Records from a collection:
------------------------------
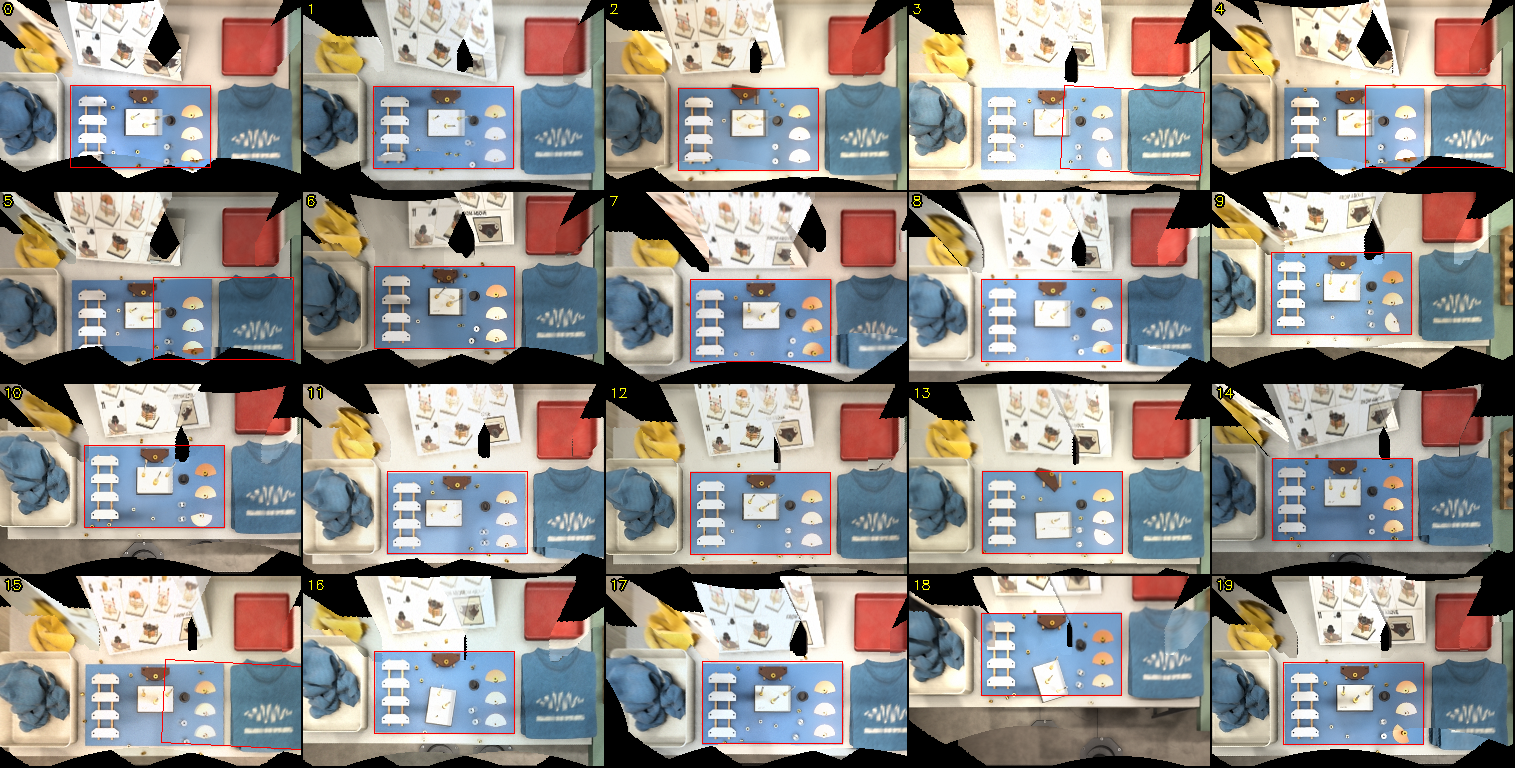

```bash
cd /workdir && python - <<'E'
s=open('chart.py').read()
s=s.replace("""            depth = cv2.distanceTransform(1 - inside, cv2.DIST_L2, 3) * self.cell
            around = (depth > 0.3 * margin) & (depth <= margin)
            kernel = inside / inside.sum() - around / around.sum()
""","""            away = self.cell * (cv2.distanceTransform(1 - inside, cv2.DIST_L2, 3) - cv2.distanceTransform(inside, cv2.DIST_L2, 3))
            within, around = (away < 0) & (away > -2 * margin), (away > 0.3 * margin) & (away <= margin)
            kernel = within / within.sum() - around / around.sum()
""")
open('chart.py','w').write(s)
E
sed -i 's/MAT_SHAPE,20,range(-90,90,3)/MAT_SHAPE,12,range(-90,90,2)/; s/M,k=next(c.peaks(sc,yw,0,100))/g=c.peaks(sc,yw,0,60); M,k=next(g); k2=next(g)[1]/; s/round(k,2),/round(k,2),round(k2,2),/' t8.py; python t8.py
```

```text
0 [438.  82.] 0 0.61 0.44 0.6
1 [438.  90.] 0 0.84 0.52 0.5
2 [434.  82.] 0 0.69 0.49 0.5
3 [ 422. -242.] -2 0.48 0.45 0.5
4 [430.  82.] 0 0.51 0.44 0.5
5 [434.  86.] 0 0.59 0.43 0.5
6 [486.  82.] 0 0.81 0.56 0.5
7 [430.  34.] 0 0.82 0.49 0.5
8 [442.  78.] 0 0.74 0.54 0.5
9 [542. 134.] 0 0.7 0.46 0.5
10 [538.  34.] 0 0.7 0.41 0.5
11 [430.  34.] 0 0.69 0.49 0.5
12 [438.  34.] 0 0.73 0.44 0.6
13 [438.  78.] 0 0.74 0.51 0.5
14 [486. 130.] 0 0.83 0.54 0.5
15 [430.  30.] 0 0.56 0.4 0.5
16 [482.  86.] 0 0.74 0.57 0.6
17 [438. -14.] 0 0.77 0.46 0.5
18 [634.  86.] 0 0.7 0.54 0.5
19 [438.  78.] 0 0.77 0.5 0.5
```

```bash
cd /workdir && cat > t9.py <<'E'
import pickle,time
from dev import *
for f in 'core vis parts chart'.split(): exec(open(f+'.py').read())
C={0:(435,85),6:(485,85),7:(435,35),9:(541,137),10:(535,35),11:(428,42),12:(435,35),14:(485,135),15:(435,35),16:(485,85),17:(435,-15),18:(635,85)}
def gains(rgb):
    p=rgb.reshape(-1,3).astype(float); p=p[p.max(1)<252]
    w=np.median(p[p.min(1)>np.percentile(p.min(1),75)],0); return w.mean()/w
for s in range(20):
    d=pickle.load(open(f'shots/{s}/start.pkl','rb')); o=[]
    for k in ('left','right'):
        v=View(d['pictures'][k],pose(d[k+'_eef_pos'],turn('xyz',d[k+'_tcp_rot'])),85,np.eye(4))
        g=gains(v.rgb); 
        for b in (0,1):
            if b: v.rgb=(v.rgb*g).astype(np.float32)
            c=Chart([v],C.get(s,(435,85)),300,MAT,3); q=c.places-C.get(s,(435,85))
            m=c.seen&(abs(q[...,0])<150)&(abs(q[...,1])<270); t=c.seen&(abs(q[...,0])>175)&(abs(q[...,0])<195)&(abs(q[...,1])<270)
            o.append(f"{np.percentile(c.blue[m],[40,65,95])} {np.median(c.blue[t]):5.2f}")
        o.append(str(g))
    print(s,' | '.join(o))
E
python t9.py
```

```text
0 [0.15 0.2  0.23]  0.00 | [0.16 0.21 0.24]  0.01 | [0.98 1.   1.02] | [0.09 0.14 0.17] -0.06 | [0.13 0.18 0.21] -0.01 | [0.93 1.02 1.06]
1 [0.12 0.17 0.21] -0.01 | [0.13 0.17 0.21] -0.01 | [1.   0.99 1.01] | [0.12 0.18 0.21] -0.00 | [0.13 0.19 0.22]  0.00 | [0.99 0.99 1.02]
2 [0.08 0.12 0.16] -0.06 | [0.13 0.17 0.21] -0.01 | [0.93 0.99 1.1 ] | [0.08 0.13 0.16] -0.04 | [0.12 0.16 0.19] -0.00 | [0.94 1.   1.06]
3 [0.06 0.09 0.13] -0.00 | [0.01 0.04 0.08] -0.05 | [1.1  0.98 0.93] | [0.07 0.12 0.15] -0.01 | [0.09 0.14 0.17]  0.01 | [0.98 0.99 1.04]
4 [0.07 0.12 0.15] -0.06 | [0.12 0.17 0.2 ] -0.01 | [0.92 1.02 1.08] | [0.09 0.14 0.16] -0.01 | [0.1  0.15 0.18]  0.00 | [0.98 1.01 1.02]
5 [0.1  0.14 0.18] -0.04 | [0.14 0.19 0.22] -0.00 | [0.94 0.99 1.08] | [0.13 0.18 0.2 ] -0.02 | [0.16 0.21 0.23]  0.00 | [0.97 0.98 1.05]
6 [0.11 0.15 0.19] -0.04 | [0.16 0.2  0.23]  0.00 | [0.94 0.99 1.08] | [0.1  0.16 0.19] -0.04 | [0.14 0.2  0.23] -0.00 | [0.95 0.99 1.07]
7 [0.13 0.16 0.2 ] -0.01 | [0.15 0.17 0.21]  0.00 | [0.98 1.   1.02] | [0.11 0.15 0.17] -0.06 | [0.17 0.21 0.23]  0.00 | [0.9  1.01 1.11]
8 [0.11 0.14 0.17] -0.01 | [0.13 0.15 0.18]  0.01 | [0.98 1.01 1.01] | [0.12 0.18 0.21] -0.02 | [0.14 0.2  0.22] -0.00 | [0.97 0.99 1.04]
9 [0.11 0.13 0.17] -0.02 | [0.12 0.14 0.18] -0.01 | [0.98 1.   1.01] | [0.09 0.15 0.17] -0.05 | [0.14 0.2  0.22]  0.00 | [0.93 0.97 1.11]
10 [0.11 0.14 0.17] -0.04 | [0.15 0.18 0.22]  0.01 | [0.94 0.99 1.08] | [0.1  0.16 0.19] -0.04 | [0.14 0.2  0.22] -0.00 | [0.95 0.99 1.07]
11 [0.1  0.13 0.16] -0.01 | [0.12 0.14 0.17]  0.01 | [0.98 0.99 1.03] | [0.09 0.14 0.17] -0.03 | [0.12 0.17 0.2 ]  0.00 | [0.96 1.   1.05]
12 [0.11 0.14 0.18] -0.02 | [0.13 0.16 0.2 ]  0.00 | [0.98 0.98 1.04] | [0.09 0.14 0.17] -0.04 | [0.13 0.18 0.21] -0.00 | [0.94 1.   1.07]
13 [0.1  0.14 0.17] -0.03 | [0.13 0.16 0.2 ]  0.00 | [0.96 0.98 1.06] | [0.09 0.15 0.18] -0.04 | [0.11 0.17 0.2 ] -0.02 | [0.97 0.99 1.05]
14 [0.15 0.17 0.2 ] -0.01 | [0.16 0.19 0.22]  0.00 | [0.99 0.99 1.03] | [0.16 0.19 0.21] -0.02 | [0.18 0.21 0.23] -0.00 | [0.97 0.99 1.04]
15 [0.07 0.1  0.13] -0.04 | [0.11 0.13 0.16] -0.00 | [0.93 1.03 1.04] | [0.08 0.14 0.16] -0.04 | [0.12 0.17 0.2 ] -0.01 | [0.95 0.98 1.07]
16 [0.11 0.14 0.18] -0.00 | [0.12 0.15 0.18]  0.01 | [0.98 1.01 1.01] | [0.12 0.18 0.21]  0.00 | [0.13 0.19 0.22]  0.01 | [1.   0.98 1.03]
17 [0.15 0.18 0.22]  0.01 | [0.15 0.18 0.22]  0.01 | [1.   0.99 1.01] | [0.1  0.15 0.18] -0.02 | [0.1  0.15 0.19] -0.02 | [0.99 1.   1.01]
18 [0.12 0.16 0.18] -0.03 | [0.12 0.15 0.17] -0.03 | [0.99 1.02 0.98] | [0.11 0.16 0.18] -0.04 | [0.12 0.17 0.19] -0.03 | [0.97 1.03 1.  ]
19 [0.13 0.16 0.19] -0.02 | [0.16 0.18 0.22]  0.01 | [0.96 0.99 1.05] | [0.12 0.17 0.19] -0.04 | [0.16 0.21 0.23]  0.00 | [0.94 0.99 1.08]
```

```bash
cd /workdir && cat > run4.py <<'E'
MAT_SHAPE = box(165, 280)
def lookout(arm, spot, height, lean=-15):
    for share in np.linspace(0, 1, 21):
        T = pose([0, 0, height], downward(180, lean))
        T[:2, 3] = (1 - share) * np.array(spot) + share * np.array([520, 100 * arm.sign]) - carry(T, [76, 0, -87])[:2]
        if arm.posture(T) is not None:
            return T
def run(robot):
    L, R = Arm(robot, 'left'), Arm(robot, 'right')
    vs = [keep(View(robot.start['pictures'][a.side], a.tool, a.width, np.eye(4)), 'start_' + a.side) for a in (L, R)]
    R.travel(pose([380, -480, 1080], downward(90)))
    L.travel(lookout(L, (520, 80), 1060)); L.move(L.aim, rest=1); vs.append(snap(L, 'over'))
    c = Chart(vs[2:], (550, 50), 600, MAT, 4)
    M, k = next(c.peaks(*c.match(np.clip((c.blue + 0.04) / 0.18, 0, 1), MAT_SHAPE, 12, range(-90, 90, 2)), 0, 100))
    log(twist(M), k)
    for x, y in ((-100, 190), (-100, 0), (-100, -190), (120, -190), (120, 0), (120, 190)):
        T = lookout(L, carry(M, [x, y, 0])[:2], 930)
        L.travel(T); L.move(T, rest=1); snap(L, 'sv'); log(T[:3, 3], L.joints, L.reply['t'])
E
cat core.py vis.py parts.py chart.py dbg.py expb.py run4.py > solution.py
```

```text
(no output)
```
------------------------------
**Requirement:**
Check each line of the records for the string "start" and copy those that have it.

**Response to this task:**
    d=pickle.load(open(f'shots/{s}/start.pkl','rb')); o=[]
    vs = [keep(View(robot.start['pictures'][a.side], a.tool, a.width, np.eye(4)), 'start_' + a.side) for a in (L, R)]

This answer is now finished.